"Dans la vie et très souvent, les événements historiques, les actes des hommes, font l’objet de vives discussions. On cherche toujours à savoir si ce qui s’est passé, ce qui a été fait est bien ou mal. Ce genre de discussion tourne généralement au quiproquo. En effet, rarement, les acteurs ont les mêmes repères d’appréciation. Dans l’exercice de ce noble métier d’enseignant, j’ai régulièrement été amené à le constater, chez les jeunes, mais aussi chez des adultes. La majorité des hommes jugent les événements en soi, sans considération des motivations qui ont amené les acteurs à agir ainsi, plutôt qu’autrement. De cette façon et de ce point de vue de l’éthique au quotidien, tout est mal dans l’histoire et en politique, parce que rien ne s’y fait sans qu’on ne casse des œufs ; rien ne s’y gagne sans que quelque chose ne se perde ; rien n’y ait sans que quelque chose ne meure ; rien n’y est choisi sans qu’autre chose ne soit abandonnée. L’analyse que nous faisons ici, vise alors à montrer que les actes des hommes d’État et des acteurs de l’histoire, apparaissent autrement, quand ils sont perçus dans la dynamique du devenir, où, bien souvent, le présent ne peut être apprécié qu’au regard du passé et du futur. Les événements historiques ne peuvent être adéquatement jugés, que si on leur applique le fameux « principe du moindre mal » des philosophes.
Qu’est-ce que donc ce principe, et quelles en sont les conséquences sur notre jugement des acteurs de l’histoire ?

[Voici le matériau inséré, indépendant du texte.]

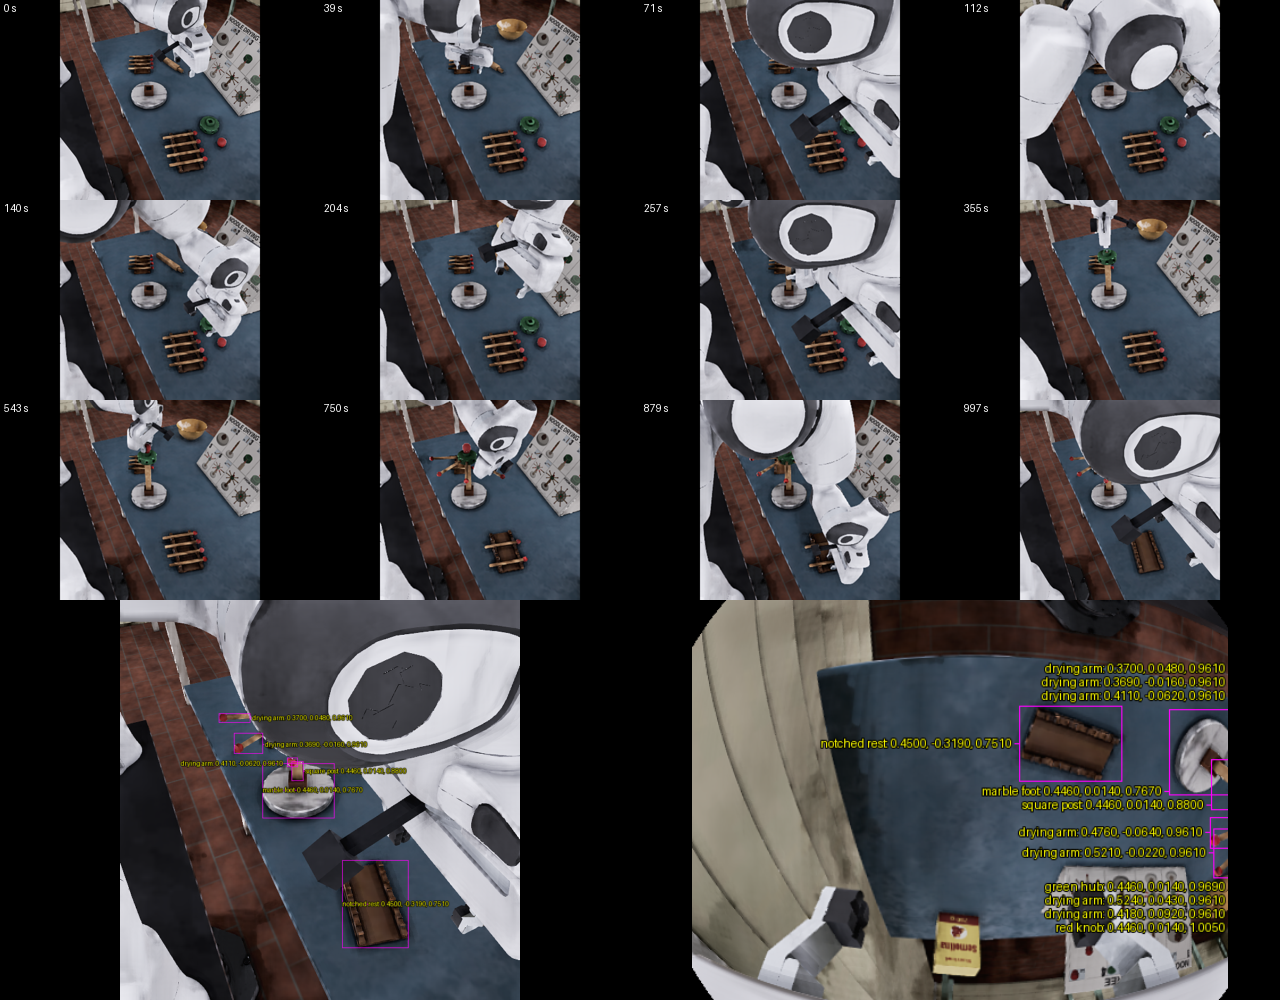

Tout débat sur le mal et le bien, s’il n’est pas préalablement guidé par une référence consensuelle, tourne nécessairement en rond. En effet, qu’est ce que le mal ? Peut-on s’interroger. A notre question, on peut répondre ainsi : le mal, c’est ce qui n’est pas bien. Alors, qu’est ce que le bien ? Cette question, que se posait déjà Socrate, n’a, en fait, pas de réponse universellement valide. Donnons-nous cependant, comme repère, notre éthique contemporaine. Le bien est alors ce qui se conforme à cette éthique dominante du temps. Pour nous, toutes nos actions doivent tendre vers l’homme. Elles doivent rechercher le respect de la vie qui porte l’esprit ; elles doivent sauvegarder notre dignité et celle d’autrui. Elles doivent respecter les droits de l’humain et tout ce qui concourt à l’épanouissement de la postérité d’Adam ou de l’homo sapiens, si l’on veut ainsi dire. Dans cette optique, le mal est toute action qui entrave la réalité ou la réalisation des fins de la vie morale. Comme illustration du mal, on pourrait alors citer : porter atteinte à l’intégrité physique, morale ou spirituelle de soi-même et d’autrui ; utiliser autrui comme moyen sans son consentement éclairé ; violenter le corps et la conscience d’autrui ; ôter la vie d’autrui ou en faire l’objet d’un commerce quelconque ; s’accaparer, par la force ou la ruse, des biens d’autrui. En conséquence, on peut dire que l’esclavage fut un mal ; que la colonisation fut un mal ; que le nazisme et le stalinisme furent des maux ; que les multiples guerres et crimes de l’histoire furent des maux ; que le razzia de Hiroshima et Nagasaki fut un mal, que le terrorisme contemporain est un mal ; que les révolutions et les insurrections furent des maux.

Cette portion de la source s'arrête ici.